Could plentiful and inexpensive potassium replace lithium in a future generation of batteries? Researchers from Rensselaer Polytechnic Institute have proposed a design for a potassium battery that prevents performance- and durability-destroying metal dendrites from forming.
Scientists in many fields are working around the clock to improve on and replace lithium-ion battery technology. In this case, the researchers are seeking a specific kind of battery holy grail: a metal battery that keeps the recharge-ability and longer life of the lithium compound and graphite anode. In practice, metal batteries can develop the same destructive dendrites that plague some lithium-ion designs.
In addition, simply swapping lithium for potassium doesn’t work; the resulting battery isn’t nearly as good, and for a lithium-ion killer to compete, it will need to be at least nearly as good. As they iterated combinations of materials, these researchers realized they could get high performance by replacing the anode and cathode with potassium. Furthermore, that solution addressed the dendrite problem.
“We demonstrate that the K-metal anode can be coupled with a potassium cobalt oxide cathode to achieve dendrite healing in a practical full-cell device,” the scientists write.
How does dendrite healing work? Well, the potassium content of the battery ends up working in its favor for this job. Typically, dendrites grow and have sharp ends that pierce vital and volatile battery parts, causing chemical leaks or fire risk. Lithium atoms have low surface mobility, meaning the ones that coalesce to form dendrites end up piling into each other, like the drips that form huge icicles on the corner of a house’s roof.
Potassium has higher surface mobility, meaning the atoms accumulate, but then spread themselves out. While the researchers compare it to a pile of snow that’s reduced by the it’s really like any kind of erosion, or the way sand pours into a broad circle that continues to spread. Duller, shallower dendrites don’t pierce the battery and cause fires.

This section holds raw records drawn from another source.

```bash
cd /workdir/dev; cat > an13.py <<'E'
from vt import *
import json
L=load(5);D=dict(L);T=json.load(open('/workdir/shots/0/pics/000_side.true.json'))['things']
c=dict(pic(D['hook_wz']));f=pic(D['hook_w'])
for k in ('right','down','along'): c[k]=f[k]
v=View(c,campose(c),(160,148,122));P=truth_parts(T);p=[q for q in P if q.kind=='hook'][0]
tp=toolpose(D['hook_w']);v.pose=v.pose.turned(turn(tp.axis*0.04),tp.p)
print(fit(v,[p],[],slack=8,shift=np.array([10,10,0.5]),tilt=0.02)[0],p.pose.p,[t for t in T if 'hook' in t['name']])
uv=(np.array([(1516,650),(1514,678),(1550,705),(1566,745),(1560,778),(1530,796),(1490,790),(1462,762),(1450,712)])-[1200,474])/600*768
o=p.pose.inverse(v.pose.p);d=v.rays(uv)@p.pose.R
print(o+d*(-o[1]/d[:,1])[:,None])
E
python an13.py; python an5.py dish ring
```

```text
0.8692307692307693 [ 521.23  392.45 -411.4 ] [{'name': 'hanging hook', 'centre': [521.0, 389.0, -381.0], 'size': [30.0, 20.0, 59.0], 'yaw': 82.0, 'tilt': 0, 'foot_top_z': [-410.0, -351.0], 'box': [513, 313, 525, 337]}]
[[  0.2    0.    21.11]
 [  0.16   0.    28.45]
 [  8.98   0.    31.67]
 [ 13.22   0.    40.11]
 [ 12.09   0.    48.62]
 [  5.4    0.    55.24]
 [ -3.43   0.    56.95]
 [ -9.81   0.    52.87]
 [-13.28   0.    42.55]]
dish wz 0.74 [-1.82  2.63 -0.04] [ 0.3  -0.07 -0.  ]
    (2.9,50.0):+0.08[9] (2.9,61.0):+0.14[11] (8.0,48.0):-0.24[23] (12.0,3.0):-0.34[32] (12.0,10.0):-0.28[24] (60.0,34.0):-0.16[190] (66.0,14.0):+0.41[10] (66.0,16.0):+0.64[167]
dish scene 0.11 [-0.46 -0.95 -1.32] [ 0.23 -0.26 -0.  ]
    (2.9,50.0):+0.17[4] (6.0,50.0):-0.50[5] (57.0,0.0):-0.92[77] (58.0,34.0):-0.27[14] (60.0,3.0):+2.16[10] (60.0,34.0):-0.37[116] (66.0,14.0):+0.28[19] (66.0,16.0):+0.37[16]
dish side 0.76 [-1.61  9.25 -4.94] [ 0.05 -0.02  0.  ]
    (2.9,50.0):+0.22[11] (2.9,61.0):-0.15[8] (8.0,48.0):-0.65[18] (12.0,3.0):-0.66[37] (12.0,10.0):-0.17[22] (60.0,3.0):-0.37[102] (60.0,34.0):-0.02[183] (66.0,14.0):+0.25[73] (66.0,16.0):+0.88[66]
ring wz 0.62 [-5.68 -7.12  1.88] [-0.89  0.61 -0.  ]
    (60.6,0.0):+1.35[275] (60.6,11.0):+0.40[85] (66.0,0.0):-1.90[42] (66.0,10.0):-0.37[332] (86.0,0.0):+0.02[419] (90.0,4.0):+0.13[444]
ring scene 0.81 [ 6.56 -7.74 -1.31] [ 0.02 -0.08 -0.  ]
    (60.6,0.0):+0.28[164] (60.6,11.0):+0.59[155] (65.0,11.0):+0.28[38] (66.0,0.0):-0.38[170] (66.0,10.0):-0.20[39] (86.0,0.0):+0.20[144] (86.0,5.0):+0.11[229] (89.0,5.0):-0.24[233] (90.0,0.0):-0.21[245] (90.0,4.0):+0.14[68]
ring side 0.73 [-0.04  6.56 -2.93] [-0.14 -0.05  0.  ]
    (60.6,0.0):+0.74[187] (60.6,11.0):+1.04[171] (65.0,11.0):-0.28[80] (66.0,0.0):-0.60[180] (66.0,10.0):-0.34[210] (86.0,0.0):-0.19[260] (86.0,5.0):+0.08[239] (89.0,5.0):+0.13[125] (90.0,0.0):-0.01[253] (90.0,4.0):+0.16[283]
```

This mechanism is enabled partly by the heat of the battery itself, which makes the potassium battery design kind of a self-healing closed system. The researchers say the heat is just enough that it keeps the surface atoms very mobilized and ready to redistribute, never enough that it will damage the battery or fully melt the potassium.
This isn’t this team’s first exploration of self-healing batteries, nor was that the only research on self-healing technologies in lithium-ion batteries. Many of the fatal flaws in lithium are related to the same dendrite problem. A potassium battery that replaces lithium with something cheaper and more plentiful and is able to heal itself from dendrites is a stable and powerful dream come true.